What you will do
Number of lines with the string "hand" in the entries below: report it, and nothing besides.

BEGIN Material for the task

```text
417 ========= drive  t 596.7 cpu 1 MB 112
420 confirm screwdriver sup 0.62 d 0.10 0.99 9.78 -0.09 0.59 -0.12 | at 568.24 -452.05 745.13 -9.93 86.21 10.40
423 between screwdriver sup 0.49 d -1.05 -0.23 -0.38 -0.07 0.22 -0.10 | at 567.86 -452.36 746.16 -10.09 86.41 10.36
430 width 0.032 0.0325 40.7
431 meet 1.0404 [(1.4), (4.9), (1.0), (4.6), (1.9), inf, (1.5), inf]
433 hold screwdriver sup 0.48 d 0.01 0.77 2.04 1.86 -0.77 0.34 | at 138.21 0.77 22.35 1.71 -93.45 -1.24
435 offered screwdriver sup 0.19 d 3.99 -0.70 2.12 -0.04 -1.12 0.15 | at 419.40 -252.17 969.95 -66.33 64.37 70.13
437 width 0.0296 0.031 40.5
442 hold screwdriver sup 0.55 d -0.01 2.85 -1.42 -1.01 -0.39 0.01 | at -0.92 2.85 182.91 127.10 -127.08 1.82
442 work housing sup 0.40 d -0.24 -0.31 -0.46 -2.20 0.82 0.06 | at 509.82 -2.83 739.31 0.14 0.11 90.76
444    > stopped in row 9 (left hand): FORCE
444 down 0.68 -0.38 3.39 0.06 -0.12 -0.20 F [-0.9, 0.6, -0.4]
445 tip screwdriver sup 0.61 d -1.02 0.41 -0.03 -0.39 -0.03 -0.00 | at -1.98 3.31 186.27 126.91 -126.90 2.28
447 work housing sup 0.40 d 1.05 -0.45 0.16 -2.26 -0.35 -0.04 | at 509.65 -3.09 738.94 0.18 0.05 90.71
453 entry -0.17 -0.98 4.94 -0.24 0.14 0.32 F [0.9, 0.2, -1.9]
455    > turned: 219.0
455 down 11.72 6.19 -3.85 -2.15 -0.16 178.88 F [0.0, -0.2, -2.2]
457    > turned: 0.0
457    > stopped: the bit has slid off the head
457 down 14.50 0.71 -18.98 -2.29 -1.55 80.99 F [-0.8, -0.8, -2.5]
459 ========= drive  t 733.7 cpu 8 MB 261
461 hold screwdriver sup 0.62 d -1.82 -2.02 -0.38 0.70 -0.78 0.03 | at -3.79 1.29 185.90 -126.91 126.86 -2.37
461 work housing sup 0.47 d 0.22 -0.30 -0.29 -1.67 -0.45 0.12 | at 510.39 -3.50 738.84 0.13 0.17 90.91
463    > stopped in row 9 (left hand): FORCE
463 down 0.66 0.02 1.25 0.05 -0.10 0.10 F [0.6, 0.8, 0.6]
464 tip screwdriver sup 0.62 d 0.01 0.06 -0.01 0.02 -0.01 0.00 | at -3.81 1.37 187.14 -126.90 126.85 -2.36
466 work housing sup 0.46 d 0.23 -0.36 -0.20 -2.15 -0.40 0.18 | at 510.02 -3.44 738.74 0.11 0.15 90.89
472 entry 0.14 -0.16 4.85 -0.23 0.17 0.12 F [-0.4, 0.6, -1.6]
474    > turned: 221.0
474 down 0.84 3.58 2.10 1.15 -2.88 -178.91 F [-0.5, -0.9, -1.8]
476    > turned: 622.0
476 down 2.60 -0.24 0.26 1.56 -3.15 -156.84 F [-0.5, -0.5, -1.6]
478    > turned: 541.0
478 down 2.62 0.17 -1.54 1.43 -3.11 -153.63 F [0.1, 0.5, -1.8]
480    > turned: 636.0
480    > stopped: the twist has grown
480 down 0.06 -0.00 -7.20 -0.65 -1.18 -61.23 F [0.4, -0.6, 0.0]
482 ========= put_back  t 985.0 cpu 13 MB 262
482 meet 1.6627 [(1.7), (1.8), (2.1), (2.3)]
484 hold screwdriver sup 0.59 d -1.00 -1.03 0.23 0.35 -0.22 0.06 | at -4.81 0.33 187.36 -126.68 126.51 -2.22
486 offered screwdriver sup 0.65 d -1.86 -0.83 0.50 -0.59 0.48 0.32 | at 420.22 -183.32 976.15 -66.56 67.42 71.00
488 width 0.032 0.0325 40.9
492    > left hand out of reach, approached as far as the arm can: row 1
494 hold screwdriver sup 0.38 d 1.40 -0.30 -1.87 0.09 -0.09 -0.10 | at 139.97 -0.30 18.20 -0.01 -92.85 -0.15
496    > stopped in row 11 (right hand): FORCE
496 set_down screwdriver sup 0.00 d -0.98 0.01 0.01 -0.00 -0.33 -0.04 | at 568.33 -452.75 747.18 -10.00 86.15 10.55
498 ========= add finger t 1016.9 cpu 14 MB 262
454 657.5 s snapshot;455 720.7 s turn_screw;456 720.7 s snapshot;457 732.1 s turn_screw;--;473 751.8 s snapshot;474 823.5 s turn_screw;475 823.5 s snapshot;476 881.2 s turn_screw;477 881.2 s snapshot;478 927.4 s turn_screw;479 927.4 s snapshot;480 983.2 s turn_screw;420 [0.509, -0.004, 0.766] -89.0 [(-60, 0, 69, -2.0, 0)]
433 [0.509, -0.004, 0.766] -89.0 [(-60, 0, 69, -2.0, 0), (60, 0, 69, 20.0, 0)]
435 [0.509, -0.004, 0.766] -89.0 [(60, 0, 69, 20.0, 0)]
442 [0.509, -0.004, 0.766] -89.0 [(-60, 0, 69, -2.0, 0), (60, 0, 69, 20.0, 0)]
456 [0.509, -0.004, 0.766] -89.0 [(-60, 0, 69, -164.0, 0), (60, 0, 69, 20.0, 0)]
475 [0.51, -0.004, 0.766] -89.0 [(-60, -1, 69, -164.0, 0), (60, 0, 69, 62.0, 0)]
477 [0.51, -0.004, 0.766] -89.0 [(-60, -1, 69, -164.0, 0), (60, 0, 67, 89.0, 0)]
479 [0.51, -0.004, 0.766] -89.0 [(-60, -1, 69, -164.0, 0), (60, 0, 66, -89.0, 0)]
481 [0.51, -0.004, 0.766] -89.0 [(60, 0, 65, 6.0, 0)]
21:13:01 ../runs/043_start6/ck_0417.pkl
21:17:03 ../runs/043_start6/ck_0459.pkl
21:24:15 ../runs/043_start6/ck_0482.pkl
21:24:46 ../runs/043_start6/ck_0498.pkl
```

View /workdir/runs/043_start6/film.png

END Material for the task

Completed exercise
4